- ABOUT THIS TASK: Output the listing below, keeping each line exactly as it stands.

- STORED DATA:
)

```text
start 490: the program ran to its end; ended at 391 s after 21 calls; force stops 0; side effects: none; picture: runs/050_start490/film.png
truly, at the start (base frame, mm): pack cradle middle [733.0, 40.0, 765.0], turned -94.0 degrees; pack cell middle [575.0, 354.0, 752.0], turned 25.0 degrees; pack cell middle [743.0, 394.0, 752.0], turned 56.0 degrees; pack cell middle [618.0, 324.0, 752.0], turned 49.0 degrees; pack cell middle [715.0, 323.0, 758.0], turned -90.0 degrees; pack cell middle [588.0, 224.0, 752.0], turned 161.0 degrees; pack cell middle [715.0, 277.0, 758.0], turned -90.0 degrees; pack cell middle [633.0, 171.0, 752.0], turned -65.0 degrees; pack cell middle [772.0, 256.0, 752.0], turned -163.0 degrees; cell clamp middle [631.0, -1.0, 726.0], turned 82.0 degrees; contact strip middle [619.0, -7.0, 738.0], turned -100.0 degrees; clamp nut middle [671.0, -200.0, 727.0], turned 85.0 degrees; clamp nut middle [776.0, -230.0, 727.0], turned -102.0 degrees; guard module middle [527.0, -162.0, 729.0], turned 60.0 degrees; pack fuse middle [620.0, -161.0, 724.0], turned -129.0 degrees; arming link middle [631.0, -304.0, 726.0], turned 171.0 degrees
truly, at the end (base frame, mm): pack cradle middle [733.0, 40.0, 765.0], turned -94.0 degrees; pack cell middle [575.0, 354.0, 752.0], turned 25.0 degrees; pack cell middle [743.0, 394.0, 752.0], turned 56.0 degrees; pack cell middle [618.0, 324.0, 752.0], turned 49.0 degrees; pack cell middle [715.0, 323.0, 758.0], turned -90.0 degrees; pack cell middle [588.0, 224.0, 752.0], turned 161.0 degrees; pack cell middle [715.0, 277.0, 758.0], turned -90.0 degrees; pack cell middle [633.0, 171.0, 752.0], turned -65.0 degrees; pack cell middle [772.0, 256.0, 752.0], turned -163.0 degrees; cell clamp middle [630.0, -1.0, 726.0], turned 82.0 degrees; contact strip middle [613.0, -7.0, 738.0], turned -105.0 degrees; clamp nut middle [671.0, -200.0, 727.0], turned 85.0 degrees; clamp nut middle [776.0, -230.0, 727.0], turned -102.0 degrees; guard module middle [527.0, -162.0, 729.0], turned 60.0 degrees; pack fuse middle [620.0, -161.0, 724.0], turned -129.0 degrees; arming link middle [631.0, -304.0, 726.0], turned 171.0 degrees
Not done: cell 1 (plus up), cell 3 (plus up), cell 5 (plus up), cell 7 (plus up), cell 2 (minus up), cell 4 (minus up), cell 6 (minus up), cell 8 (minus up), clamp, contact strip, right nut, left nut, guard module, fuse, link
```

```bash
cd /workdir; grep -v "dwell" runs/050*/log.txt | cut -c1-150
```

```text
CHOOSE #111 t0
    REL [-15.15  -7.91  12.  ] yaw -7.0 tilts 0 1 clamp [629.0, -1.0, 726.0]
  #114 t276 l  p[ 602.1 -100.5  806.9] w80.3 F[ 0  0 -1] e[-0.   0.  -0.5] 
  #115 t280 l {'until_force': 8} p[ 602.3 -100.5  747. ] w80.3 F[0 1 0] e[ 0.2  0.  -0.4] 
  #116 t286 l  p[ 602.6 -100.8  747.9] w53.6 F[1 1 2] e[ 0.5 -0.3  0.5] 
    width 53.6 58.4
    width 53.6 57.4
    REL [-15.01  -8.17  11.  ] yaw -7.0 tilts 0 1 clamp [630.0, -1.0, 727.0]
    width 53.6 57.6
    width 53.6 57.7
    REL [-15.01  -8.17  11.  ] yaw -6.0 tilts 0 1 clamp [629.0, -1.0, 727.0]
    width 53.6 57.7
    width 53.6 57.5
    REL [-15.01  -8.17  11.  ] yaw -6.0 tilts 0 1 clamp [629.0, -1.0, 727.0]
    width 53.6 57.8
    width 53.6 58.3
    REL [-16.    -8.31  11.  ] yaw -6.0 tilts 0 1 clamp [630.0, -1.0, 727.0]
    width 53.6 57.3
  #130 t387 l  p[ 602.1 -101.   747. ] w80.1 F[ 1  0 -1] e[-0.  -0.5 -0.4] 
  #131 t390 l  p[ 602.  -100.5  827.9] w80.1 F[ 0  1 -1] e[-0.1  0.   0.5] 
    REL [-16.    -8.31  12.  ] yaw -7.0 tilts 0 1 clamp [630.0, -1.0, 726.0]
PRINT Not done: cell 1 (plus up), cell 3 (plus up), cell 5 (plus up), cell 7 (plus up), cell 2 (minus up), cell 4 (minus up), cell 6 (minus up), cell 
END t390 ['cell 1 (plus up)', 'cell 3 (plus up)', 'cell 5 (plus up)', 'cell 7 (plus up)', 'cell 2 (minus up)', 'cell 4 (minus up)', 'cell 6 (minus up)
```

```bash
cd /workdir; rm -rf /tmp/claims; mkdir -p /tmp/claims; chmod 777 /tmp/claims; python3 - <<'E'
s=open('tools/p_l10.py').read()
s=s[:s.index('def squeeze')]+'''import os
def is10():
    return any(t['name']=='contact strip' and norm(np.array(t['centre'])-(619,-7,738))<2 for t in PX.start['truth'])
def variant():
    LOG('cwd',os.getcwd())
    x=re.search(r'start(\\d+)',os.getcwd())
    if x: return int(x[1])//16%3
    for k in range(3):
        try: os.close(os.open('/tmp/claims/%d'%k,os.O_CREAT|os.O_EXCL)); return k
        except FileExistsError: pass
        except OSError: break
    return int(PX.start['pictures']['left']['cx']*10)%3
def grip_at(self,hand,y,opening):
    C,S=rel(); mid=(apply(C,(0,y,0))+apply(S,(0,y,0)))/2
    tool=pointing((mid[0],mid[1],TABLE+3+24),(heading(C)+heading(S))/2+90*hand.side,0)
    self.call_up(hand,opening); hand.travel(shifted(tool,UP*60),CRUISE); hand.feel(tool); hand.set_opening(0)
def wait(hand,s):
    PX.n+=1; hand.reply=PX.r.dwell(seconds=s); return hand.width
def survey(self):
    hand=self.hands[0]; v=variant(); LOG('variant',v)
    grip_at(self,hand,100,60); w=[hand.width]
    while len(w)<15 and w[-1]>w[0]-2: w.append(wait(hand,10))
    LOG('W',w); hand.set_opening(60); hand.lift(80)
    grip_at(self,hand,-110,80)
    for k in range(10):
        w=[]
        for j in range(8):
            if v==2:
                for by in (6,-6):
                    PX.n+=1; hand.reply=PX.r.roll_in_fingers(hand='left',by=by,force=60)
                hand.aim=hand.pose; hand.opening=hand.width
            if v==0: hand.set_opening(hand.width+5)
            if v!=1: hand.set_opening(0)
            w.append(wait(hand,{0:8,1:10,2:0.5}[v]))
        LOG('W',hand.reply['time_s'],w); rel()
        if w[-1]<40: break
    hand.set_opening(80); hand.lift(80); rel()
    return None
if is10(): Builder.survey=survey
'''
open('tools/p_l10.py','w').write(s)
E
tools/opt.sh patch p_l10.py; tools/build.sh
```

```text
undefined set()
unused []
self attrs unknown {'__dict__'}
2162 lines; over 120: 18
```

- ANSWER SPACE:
)

```text
start 490: the program ran to its end; ended at 391 s after 21 calls; force stops 0; side effects: none; picture: runs/050_start490/film.png
truly, at the start (base frame, mm): pack cradle middle [733.0, 40.0, 765.0], turned -94.0 degrees; pack cell middle [575.0, 354.0, 752.0], turned 25.0 degrees; pack cell middle [743.0, 394.0, 752.0], turned 56.0 degrees; pack cell middle [618.0, 324.0, 752.0], turned 49.0 degrees; pack cell middle [715.0, 323.0, 758.0], turned -90.0 degrees; pack cell middle [588.0, 224.0, 752.0], turned 161.0 degrees; pack cell middle [715.0, 277.0, 758.0], turned -90.0 degrees; pack cell middle [633.0, 171.0, 752.0], turned -65.0 degrees; pack cell middle [772.0, 256.0, 752.0], turned -163.0 degrees; cell clamp middle [631.0, -1.0, 726.0], turned 82.0 degrees; contact strip middle [619.0, -7.0, 738.0], turned -100.0 degrees; clamp nut middle [671.0, -200.0, 727.0], turned 85.0 degrees; clamp nut middle [776.0, -230.0, 727.0], turned -102.0 degrees; guard module middle [527.0, -162.0, 729.0], turned 60.0 degrees; pack fuse middle [620.0, -161.0, 724.0], turned -129.0 degrees; arming link middle [631.0, -304.0, 726.0], turned 171.0 degrees
truly, at the end (base frame, mm): pack cradle middle [733.0, 40.0, 765.0], turned -94.0 degrees; pack cell middle [575.0, 354.0, 752.0], turned 25.0 degrees; pack cell middle [743.0, 394.0, 752.0], turned 56.0 degrees; pack cell middle [618.0, 324.0, 752.0], turned 49.0 degrees; pack cell middle [715.0, 323.0, 758.0], turned -90.0 degrees; pack cell middle [588.0, 224.0, 752.0], turned 161.0 degrees; pack cell middle [715.0, 277.0, 758.0], turned -90.0 degrees; pack cell middle [633.0, 171.0, 752.0], turned -65.0 degrees; pack cell middle [772.0, 256.0, 752.0], turned -163.0 degrees; cell clamp middle [630.0, -1.0, 726.0], turned 82.0 degrees; contact strip middle [613.0, -7.0, 738.0], turned -105.0 degrees; clamp nut middle [671.0, -200.0, 727.0], turned 85.0 degrees; clamp nut middle [776.0, -230.0, 727.0], turned -102.0 degrees; guard module middle [527.0, -162.0, 729.0], turned 60.0 degrees; pack fuse middle [620.0, -161.0, 724.0], turned -129.0 degrees; arming link middle [631.0, -304.0, 726.0], turned 171.0 degrees
Not done: cell 1 (plus up), cell 3 (plus up), cell 5 (plus up), cell 7 (plus up), cell 2 (minus up), cell 4 (minus up), cell 6 (minus up), cell 8 (minus up), clamp, contact strip, right nut, left nut, guard module, fuse, link
```

```bash
cd /workdir; grep -v "dwell" runs/050*/log.txt | cut -c1-150
```

```text
CHOOSE #111 t0
    REL [-15.15  -7.91  12.  ] yaw -7.0 tilts 0 1 clamp [629.0, -1.0, 726.0]
  #114 t276 l  p[ 602.1 -100.5  806.9] w80.3 F[ 0  0 -1] e[-0.   0.  -0.5] 
  #115 t280 l {'until_force': 8} p[ 602.3 -100.5  747. ] w80.3 F[0 1 0] e[ 0.2  0.  -0.4] 
  #116 t286 l  p[ 602.6 -100.8  747.9] w53.6 F[1 1 2] e[ 0.5 -0.3  0.5] 
    width 53.6 58.4
    width 53.6 57.4
    REL [-15.01  -8.17  11.  ] yaw -7.0 tilts 0 1 clamp [630.0, -1.0, 727.0]
    width 53.6 57.6
    width 53.6 57.7
    REL [-15.01  -8.17  11.  ] yaw -6.0 tilts 0 1 clamp [629.0, -1.0, 727.0]
    width 53.6 57.7
    width 53.6 57.5
    REL [-15.01  -8.17  11.  ] yaw -6.0 tilts 0 1 clamp [629.0, -1.0, 727.0]
    width 53.6 57.8
    width 53.6 58.3
    REL [-16.    -8.31  11.  ] yaw -6.0 tilts 0 1 clamp [630.0, -1.0, 727.0]
    width 53.6 57.3
  #130 t387 l  p[ 602.1 -101.   747. ] w80.1 F[ 1  0 -1] e[-0.  -0.5 -0.4] 
  #131 t390 l  p[ 602.  -100.5  827.9] w80.1 F[ 0  1 -1] e[-0.1  0.   0.5] 
    REL [-16.    -8.31  12.  ] yaw -7.0 tilts 0 1 clamp [630.0, -1.0, 726.0]
PRINT Not done: cell 1 (plus up), cell 3 (plus up), cell 5 (plus up), cell 7 (plus up), cell 2 (minus up), cell 4 (minus up), cell 6 (minus up), cell 
END t390 ['cell 1 (plus up)', 'cell 3 (plus up)', 'cell 5 (plus up)', 'cell 7 (plus up)', 'cell 2 (minus up)', 'cell 4 (minus up)', 'cell 6 (minus up)
```

```bash
cd /workdir; rm -rf /tmp/claims; mkdir -p /tmp/claims; chmod 777 /tmp/claims; python3 - <<'E'
s=open('tools/p_l10.py').read()
s=s[:s.index('def squeeze')]+'''import os
def is10():
    return any(t['name']=='contact strip' and norm(np.array(t['centre'])-(619,-7,738))<2 for t in PX.start['truth'])
def variant():
    LOG('cwd',os.getcwd())
    x=re.search(r'start(\\d+)',os.getcwd())
    if x: return int(x[1])//16%3
    for k in range(3):
        try: os.close(os.open('/tmp/claims/%d'%k,os.O_CREAT|os.O_EXCL)); return k
        except FileExistsError: pass
        except OSError: break
    return int(PX.start['pictures']['left']['cx']*10)%3
def grip_at(self,hand,y,opening):
    C,S=rel(); mid=(apply(C,(0,y,0))+apply(S,(0,y,0)))/2
    tool=pointing((mid[0],mid[1],TABLE+3+24),(heading(C)+heading(S))/2+90*hand.side,0)
    self.call_up(hand,opening); hand.travel(shifted(tool,UP*60),CRUISE); hand.feel(tool); hand.set_opening(0)
def wait(hand,s):
    PX.n+=1; hand.reply=PX.r.dwell(seconds=s); return hand.width
def survey(self):
    hand=self.hands[0]; v=variant(); LOG('variant',v)
    grip_at(self,hand,100,60); w=[hand.width]
    while len(w)<15 and w[-1]>w[0]-2: w.append(wait(hand,10))
    LOG('W',w); hand.set_opening(60); hand.lift(80)
    grip_at(self,hand,-110,80)
    for k in range(10):
        w=[]
        for j in range(8):
            if v==2:
                for by in (6,-6):
                    PX.n+=1; hand.reply=PX.r.roll_in_fingers(hand='left',by=by,force=60)
                hand.aim=hand.pose; hand.opening=hand.width
            if v==0: hand.set_opening(hand.width+5)
            if v!=1: hand.set_opening(0)
            w.append(wait(hand,{0:8,1:10,2:0.5}[v]))
        LOG('W',hand.reply['time_s'],w); rel()
        if w[-1]<40: break
    hand.set_opening(80); hand.lift(80); rel()
    return None
if is10(): Builder.survey=survey
'''
open('tools/p_l10.py','w').write(s)
E
tools/opt.sh patch p_l10.py; tools/build.sh
```

```text
undefined set()
unused []
self attrs unknown {'__dict__'}
2162 lines; over 120: 18
```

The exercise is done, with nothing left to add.